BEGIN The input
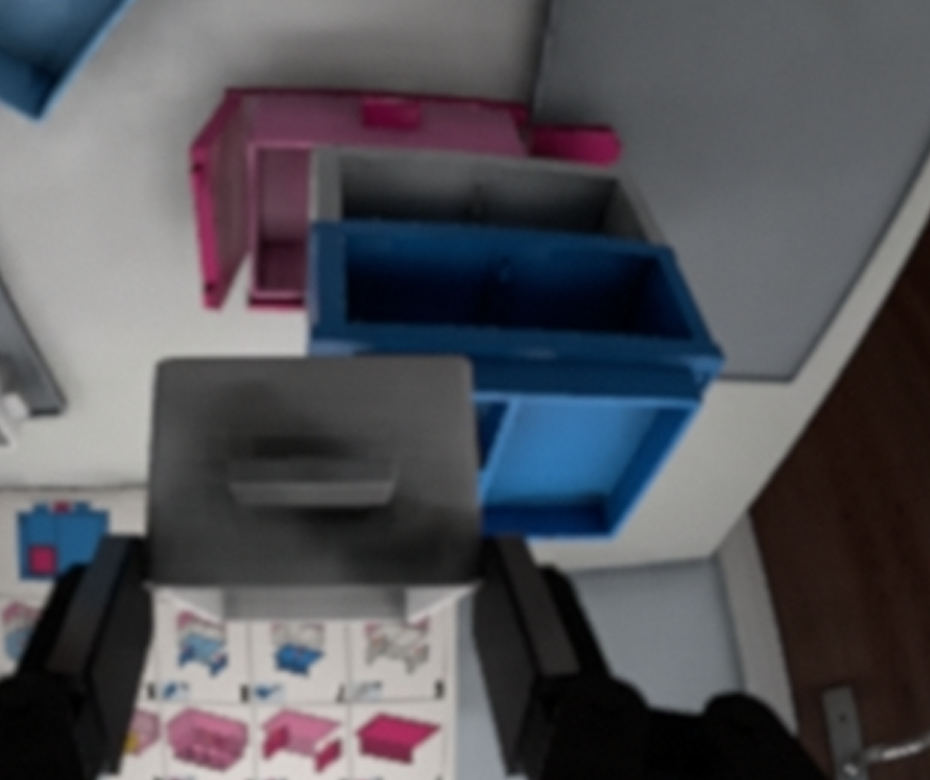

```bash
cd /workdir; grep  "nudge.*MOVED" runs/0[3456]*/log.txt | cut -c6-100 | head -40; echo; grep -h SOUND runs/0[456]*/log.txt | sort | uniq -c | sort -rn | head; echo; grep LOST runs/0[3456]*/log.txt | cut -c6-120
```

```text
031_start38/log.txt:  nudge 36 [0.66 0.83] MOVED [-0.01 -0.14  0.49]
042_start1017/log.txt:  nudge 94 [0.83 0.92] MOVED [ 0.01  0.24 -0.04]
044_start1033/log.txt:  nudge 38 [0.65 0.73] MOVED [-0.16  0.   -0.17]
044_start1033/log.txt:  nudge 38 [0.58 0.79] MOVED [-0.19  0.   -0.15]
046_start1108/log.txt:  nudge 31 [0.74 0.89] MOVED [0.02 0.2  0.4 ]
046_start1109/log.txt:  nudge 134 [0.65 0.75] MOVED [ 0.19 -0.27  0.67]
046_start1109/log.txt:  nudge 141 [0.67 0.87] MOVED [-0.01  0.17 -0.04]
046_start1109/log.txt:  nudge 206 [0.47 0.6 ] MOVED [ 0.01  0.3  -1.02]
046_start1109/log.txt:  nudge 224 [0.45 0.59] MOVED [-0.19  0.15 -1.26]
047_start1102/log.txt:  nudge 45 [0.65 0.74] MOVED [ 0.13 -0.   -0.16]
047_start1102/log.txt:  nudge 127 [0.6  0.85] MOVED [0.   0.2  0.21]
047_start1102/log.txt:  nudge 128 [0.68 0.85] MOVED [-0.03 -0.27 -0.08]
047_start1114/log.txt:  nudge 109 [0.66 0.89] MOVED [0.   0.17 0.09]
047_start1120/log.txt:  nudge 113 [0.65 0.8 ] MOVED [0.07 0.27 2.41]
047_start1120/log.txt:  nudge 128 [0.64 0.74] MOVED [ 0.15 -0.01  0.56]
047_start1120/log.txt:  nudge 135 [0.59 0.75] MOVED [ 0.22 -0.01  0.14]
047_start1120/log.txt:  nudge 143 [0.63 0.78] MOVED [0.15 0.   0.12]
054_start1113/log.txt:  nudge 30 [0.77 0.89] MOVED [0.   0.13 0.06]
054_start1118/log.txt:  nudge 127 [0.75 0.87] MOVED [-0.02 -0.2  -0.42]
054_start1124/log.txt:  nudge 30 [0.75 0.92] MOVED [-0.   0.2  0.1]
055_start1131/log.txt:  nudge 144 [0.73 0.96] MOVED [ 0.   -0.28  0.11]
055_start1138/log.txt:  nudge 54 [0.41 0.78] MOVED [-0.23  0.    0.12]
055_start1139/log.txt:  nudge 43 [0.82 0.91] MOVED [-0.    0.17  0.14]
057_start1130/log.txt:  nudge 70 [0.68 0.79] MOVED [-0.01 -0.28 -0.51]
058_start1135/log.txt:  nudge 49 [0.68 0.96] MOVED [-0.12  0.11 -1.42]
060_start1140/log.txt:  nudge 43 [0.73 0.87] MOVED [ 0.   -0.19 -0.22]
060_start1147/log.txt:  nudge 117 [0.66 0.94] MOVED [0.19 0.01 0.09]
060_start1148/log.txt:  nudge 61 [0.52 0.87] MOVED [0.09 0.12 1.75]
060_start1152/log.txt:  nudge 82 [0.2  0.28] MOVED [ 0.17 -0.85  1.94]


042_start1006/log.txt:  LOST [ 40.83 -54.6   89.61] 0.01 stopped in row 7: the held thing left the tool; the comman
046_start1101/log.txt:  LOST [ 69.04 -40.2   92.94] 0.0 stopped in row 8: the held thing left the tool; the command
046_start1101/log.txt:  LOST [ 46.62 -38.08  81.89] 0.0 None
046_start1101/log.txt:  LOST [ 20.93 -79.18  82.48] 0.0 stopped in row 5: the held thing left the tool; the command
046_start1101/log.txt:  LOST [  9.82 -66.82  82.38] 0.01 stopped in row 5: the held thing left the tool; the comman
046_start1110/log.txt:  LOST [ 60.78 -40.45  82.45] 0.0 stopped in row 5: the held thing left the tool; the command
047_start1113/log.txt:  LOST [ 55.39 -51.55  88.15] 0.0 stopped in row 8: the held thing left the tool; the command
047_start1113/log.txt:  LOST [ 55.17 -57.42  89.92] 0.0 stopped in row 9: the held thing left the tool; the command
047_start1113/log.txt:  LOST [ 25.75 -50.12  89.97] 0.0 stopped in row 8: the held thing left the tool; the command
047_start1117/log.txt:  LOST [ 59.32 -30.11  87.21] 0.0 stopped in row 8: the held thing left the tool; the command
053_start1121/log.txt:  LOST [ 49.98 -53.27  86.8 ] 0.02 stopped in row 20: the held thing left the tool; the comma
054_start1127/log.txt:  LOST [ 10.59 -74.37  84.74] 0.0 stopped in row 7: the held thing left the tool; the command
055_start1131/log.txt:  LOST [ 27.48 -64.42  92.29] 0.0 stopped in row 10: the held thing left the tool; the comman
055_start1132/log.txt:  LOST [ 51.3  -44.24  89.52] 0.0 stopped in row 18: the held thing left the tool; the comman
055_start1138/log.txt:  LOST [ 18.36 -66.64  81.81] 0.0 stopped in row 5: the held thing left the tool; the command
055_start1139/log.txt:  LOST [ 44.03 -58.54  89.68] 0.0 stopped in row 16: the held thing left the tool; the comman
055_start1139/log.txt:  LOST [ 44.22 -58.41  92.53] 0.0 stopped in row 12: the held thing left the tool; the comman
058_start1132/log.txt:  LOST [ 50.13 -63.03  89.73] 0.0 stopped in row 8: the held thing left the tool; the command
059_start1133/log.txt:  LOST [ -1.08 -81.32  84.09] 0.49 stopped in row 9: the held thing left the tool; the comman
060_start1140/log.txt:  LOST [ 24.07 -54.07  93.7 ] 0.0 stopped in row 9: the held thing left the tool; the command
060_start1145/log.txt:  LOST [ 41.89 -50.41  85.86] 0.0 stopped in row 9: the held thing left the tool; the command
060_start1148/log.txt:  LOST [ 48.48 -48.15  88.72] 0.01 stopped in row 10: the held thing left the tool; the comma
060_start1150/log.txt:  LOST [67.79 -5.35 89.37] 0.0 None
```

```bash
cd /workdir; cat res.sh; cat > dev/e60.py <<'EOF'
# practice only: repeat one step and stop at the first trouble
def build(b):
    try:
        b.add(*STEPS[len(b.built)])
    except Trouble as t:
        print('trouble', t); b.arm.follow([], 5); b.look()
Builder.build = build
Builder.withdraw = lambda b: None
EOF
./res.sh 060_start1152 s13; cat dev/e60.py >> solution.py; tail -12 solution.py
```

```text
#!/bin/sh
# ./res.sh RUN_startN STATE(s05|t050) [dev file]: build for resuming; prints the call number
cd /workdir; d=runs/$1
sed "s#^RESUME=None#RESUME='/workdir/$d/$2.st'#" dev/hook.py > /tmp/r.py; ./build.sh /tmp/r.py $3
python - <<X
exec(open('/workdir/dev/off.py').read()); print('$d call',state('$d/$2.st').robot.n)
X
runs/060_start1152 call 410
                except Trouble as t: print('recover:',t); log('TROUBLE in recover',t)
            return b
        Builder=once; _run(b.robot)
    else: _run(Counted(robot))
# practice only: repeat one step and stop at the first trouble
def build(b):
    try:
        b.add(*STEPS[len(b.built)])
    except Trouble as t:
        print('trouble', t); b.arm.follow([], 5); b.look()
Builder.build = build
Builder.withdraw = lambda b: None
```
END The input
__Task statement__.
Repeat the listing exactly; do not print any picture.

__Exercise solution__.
```bash
cd /workdir; grep  "nudge.*MOVED" runs/0[3456]*/log.txt | cut -c6-100 | head -40; echo; grep -h SOUND runs/0[456]*/log.txt | sort | uniq -c | sort -rn | head; echo; grep LOST runs/0[3456]*/log.txt | cut -c6-120
```

```text
031_start38/log.txt:  nudge 36 [0.66 0.83] MOVED [-0.01 -0.14  0.49]
042_start1017/log.txt:  nudge 94 [0.83 0.92] MOVED [ 0.01  0.24 -0.04]
044_start1033/log.txt:  nudge 38 [0.65 0.73] MOVED [-0.16  0.   -0.17]
044_start1033/log.txt:  nudge 38 [0.58 0.79] MOVED [-0.19  0.   -0.15]
046_start1108/log.txt:  nudge 31 [0.74 0.89] MOVED [0.02 0.2  0.4 ]
046_start1109/log.txt:  nudge 134 [0.65 0.75] MOVED [ 0.19 -0.27  0.67]
046_start1109/log.txt:  nudge 141 [0.67 0.87] MOVED [-0.01  0.17 -0.04]
046_start1109/log.txt:  nudge 206 [0.47 0.6 ] MOVED [ 0.01  0.3  -1.02]
046_start1109/log.txt:  nudge 224 [0.45 0.59] MOVED [-0.19  0.15 -1.26]
047_start1102/log.txt:  nudge 45 [0.65 0.74] MOVED [ 0.13 -0.   -0.16]
047_start1102/log.txt:  nudge 127 [0.6  0.85] MOVED [0.   0.2  0.21]
047_start1102/log.txt:  nudge 128 [0.68 0.85] MOVED [-0.03 -0.27 -0.08]
047_start1114/log.txt:  nudge 109 [0.66 0.89] MOVED [0.   0.17 0.09]
047_start1120/log.txt:  nudge 113 [0.65 0.8 ] MOVED [0.07 0.27 2.41]
047_start1120/log.txt:  nudge 128 [0.64 0.74] MOVED [ 0.15 -0.01  0.56]
047_start1120/log.txt:  nudge 135 [0.59 0.75] MOVED [ 0.22 -0.01  0.14]
047_start1120/log.txt:  nudge 143 [0.63 0.78] MOVED [0.15 0.   0.12]
054_start1113/log.txt:  nudge 30 [0.77 0.89] MOVED [0.   0.13 0.06]
054_start1118/log.txt:  nudge 127 [0.75 0.87] MOVED [-0.02 -0.2  -0.42]
054_start1124/log.txt:  nudge 30 [0.75 0.92] MOVED [-0.   0.2  0.1]
055_start1131/log.txt:  nudge 144 [0.73 0.96] MOVED [ 0.   -0.28  0.11]
055_start1138/log.txt:  nudge 54 [0.41 0.78] MOVED [-0.23  0.    0.12]
055_start1139/log.txt:  nudge 43 [0.82 0.91] MOVED [-0.    0.17  0.14]
057_start1130/log.txt:  nudge 70 [0.68 0.79] MOVED [-0.01 -0.28 -0.51]
058_start1135/log.txt:  nudge 49 [0.68 0.96] MOVED [-0.12  0.11 -1.42]
060_start1140/log.txt:  nudge 43 [0.73 0.87] MOVED [ 0.   -0.19 -0.22]
060_start1147/log.txt:  nudge 117 [0.66 0.94] MOVED [0.19 0.01 0.09]
060_start1148/log.txt:  nudge 61 [0.52 0.87] MOVED [0.09 0.12 1.75]
060_start1152/log.txt:  nudge 82 [0.2  0.28] MOVED [ 0.17 -0.85  1.94]


042_start1006/log.txt:  LOST [ 40.83 -54.6   89.61] 0.01 stopped in row 7: the held thing left the tool; the comman
046_start1101/log.txt:  LOST [ 69.04 -40.2   92.94] 0.0 stopped in row 8: the held thing left the tool; the command
046_start1101/log.txt:  LOST [ 46.62 -38.08  81.89] 0.0 None
046_start1101/log.txt:  LOST [ 20.93 -79.18  82.48] 0.0 stopped in row 5: the held thing left the tool; the command
046_start1101/log.txt:  LOST [  9.82 -66.82  82.38] 0.01 stopped in row 5: the held thing left the tool; the comman
046_start1110/log.txt:  LOST [ 60.78 -40.45  82.45] 0.0 stopped in row 5: the held thing left the tool; the command
047_start1113/log.txt:  LOST [ 55.39 -51.55  88.15] 0.0 stopped in row 8: the held thing left the tool; the command
047_start1113/log.txt:  LOST [ 55.17 -57.42  89.92] 0.0 stopped in row 9: the held thing left the tool; the command
047_start1113/log.txt:  LOST [ 25.75 -50.12  89.97] 0.0 stopped in row 8: the held thing left the tool; the command
047_start1117/log.txt:  LOST [ 59.32 -30.11  87.21] 0.0 stopped in row 8: the held thing left the tool; the command
053_start1121/log.txt:  LOST [ 49.98 -53.27  86.8 ] 0.02 stopped in row 20: the held thing left the tool; the comma
054_start1127/log.txt:  LOST [ 10.59 -74.37  84.74] 0.0 stopped in row 7: the held thing left the tool; the command
055_start1131/log.txt:  LOST [ 27.48 -64.42  92.29] 0.0 stopped in row 10: the held thing left the tool; the comman
055_start1132/log.txt:  LOST [ 51.3  -44.24  89.52] 0.0 stopped in row 18: the held thing left the tool; the comman
055_start1138/log.txt:  LOST [ 18.36 -66.64  81.81] 0.0 stopped in row 5: the held thing left the tool; the command
055_start1139/log.txt:  LOST [ 44.03 -58.54  89.68] 0.0 stopped in row 16: the held thing left the tool; the comman
055_start1139/log.txt:  LOST [ 44.22 -58.41  92.53] 0.0 stopped in row 12: the held thing left the tool; the comman
058_start1132/log.txt:  LOST [ 50.13 -63.03  89.73] 0.0 stopped in row 8: the held thing left the tool; the command
059_start1133/log.txt:  LOST [ -1.08 -81.32  84.09] 0.49 stopped in row 9: the held thing left the tool; the comman
060_start1140/log.txt:  LOST [ 24.07 -54.07  93.7 ] 0.0 stopped in row 9: the held thing left the tool; the command
060_start1145/log.txt:  LOST [ 41.89 -50.41  85.86] 0.0 stopped in row 9: the held thing left the tool; the command
060_start1148/log.txt:  LOST [ 48.48 -48.15  88.72] 0.01 stopped in row 10: the held thing left the tool; the comma
060_start1150/log.txt:  LOST [67.79 -5.35 89.37] 0.0 None
```

```bash
cd /workdir; cat res.sh; cat > dev/e60.py <<'EOF'
# practice only: repeat one step and stop at the first trouble
def build(b):
    try:
        b.add(*STEPS[len(b.built)])
    except Trouble as t:
        print('trouble', t); b.arm.follow([], 5); b.look()
Builder.build = build
Builder.withdraw = lambda b: None
EOF
./res.sh 060_start1152 s13; cat dev/e60.py >> solution.py; tail -12 solution.py
```

```text
#!/bin/sh
# ./res.sh RUN_startN STATE(s05|t050) [dev file]: build for resuming; prints the call number
cd /workdir; d=runs/$1
sed "s#^RESUME=None#RESUME='/workdir/$d/$2.st'#" dev/hook.py > /tmp/r.py; ./build.sh /tmp/r.py $3
python - <<X
exec(open('/workdir/dev/off.py').read()); print('$d call',state('$d/$2.st').robot.n)
X
runs/060_start1152 call 410
                except Trouble as t: print('recover:',t); log('TROUBLE in recover',t)
            return b
        Builder=once; _run(b.robot)
    else: _run(Counted(robot))
# practice only: repeat one step and stop at the first trouble
def build(b):
    try:
        b.add(*STEPS[len(b.built)])
    except Trouble as t:
        print('trouble', t); b.arm.follow([], 5); b.look()
Builder.build = build
Builder.withdraw = lambda b: None
```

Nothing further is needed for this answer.